Worldwide distribution via the APC networks.


Indigenous Group takes on US Oil Giant

By Danielle Knight, IPS
15 July 1999

QUITO, Ecuador, July 15 (IPS) - Oil companies, pushing ever deeper into the biologically-rich Amazon rain forests in their hunt for "black gold" have been confronted by demands from an indigenous group for a code of conduct to continue their operations.

The 300 strong Secoya community wants to negotiate an agreement with the California-based Occidental Petroleum Corp. before it can continue exploring for oil in Secoya territory in north-east Ecuador.

"In the past, Occidental confused and divided us by not dealing with the Secoyas as a whole but only with the leaders of certain villages by giving them gifts," Humberto Piaguaje, the president of the Secoya Indigenous Organisation of Ecuador, known as OISE, told IPS.

"Now we want the company to negotiate only with OISE with the full approval of the assembly of the Secoya people," he said.

In 1985, California-based Occidental Petroleum signed an agreement with the government of Ecuador giving the company the right to extract oil for 20 years from an area of more than 200,000 hectares known as Block 15.

This region includes part of the protected Limoncocha Reserve and the traditional indigenous territory of the Secoya, Siona and Quichua groups. Using Occidental's own estimates of the existing reserves, the entire production of Block 15 would supply the total oil consumption in the United States for about 13 days.

In 1992 the company developed five oil fields near the town of Limoncocha and constructed a 30 kilometer pipeline to connect to the country's Transecuadorian pipeline that goes to the coastal refineries for foreign export.

Later Occidental began negotiating with individual Secoya communities to allow them to explore for oil. In exchange for chain saws, medicine chests and rain-coats, one community signed an agreement that allowed the company the right to conduct "petroleum activities" in the all indigenous territories of Block 15.

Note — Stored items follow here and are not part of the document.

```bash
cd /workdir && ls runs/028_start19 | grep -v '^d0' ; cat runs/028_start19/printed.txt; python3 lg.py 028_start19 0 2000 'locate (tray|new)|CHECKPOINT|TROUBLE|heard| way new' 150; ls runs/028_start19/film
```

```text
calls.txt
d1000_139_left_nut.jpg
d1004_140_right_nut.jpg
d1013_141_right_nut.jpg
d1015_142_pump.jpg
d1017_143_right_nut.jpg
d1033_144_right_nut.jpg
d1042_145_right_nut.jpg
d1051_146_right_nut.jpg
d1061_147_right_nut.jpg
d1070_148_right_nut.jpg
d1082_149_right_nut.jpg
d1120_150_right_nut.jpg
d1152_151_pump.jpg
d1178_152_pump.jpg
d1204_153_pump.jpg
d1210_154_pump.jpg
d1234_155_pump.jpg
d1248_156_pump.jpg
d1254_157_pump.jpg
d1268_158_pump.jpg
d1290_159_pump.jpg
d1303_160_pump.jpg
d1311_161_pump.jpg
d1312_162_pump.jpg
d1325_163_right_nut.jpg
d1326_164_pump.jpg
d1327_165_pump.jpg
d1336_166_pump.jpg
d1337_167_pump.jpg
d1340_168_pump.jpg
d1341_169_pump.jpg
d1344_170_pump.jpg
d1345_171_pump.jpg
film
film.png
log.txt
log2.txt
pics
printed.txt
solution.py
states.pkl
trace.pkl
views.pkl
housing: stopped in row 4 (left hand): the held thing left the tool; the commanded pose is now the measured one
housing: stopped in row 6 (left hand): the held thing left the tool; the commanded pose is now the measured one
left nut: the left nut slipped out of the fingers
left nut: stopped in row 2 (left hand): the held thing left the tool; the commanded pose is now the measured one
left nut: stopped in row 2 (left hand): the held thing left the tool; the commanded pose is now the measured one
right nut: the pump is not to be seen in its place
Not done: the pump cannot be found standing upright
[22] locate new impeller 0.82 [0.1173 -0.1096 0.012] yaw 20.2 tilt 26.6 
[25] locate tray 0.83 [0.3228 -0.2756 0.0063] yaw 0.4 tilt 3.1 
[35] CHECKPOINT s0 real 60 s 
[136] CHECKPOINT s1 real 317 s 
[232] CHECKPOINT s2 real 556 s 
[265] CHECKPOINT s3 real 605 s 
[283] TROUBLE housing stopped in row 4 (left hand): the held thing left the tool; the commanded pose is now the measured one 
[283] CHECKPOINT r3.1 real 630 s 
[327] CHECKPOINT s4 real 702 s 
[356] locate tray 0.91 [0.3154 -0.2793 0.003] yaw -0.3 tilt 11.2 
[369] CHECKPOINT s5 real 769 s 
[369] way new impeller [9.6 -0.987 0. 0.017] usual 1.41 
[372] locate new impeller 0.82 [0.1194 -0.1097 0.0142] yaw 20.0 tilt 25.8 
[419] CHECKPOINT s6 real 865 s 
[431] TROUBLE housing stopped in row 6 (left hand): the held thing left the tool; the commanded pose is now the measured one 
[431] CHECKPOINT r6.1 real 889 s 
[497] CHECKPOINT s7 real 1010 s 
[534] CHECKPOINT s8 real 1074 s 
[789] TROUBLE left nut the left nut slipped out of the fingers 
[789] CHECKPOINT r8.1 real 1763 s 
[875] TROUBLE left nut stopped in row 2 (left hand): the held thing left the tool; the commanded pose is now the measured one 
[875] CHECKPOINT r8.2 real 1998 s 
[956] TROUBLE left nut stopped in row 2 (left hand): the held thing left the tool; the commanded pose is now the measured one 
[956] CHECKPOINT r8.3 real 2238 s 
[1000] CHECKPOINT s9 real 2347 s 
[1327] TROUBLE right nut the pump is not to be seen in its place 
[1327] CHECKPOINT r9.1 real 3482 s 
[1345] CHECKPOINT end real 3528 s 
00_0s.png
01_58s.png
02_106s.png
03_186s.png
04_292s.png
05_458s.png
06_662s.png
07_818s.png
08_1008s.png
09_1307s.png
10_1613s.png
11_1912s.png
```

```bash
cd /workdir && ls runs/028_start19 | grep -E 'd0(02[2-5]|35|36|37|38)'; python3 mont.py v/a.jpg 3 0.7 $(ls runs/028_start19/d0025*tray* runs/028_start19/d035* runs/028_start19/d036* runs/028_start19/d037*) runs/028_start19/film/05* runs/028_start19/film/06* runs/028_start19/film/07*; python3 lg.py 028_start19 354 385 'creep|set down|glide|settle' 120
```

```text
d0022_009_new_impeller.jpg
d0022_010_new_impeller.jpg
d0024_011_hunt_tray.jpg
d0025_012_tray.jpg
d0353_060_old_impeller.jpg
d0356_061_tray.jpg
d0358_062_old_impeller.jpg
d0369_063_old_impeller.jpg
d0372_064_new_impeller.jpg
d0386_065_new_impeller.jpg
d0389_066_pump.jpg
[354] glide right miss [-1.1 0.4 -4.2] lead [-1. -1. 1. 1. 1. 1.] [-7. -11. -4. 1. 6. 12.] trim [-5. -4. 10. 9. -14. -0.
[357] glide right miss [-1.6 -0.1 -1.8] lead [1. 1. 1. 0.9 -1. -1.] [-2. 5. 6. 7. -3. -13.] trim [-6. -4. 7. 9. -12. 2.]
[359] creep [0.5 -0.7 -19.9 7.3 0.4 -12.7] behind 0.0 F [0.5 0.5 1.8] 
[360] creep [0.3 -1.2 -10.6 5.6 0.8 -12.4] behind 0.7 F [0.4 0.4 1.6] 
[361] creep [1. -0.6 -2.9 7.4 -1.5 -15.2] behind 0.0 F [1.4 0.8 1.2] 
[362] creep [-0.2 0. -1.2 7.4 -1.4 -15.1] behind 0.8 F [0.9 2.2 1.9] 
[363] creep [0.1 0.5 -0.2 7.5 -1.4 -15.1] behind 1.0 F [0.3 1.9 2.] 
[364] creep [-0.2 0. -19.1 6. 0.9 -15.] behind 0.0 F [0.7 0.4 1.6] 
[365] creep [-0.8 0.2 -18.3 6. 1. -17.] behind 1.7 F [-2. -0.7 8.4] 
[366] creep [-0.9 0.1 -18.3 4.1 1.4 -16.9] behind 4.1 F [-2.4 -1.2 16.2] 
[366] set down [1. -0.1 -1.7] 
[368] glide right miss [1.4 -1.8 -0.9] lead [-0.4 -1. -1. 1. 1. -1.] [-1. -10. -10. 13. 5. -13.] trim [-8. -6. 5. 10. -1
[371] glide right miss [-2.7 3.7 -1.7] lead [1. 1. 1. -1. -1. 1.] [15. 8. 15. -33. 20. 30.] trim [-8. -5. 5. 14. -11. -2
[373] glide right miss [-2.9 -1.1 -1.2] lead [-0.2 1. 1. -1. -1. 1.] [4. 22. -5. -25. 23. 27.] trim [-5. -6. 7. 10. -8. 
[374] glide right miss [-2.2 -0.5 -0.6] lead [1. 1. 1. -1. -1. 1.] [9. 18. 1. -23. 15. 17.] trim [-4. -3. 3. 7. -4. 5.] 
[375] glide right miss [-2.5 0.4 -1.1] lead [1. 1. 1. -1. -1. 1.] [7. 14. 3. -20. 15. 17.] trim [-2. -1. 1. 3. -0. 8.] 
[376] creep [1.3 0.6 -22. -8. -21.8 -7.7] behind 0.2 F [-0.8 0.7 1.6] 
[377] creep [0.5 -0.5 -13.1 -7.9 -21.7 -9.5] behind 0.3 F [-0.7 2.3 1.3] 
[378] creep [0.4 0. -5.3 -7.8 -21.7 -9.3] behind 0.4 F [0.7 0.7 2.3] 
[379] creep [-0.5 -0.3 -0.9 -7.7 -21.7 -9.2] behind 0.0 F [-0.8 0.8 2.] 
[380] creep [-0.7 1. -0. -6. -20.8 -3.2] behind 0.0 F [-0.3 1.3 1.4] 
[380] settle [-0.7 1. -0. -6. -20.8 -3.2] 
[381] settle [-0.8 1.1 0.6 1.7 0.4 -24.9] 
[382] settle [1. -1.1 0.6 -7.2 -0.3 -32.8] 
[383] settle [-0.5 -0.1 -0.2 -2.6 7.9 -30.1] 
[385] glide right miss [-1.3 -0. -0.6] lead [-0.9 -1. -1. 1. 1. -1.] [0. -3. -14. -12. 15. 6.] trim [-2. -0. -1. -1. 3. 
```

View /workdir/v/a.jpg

Other Secoya and Siona communities located in Block 15, however, were outraged and immediately called on Occidental to cancel the agreement. The company eventually did retract the contract but made it clear that they intended to continue to push for access to Secoya lands.

Under the new code of conduct, OISE wants to make clear who will be the exact representatives on each side with the complete agreement of all the Secoya people. As currently written, the draft agreement would prohibit the company giving gifts to indigenous communities.

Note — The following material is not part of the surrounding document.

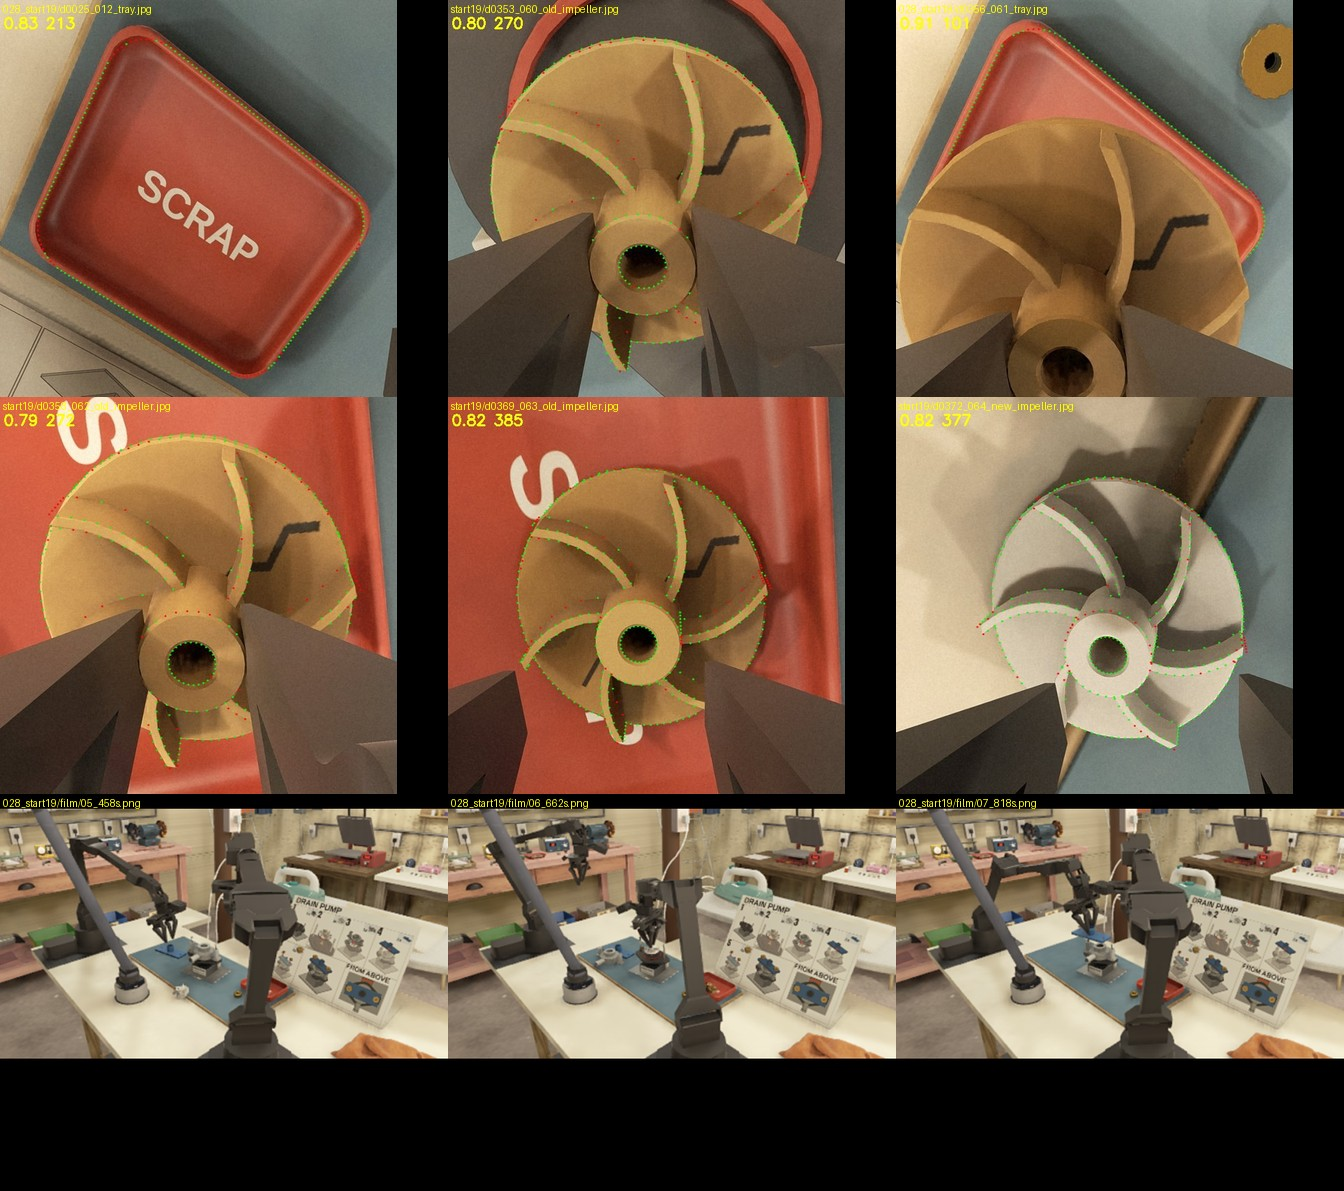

"We are a small people and we are tired of arguing with Occidental," says Piaguaje. "We are worried that oil exploration will completely change our culture and that the animals and fish will leave if exploration starts in our territory."

Human rights organisations in Ecuador are closely watching the negotiations and hope it will set a precedent for other indigenous communities fighting against oil exploration on their territory.

"This is the first time in Ecuador that such negotiations are taking place on an agreement that will regulate the dialogue between an indigenous group and an oil company," said Paulina Garzon, coordinator of the Quito-based Center for Economic and Social Rights.

When asked about the current negotiations, Occidental spokesman Lawrence Meriage told IPS that the code of conduct was a matter between the indigenous people and the company.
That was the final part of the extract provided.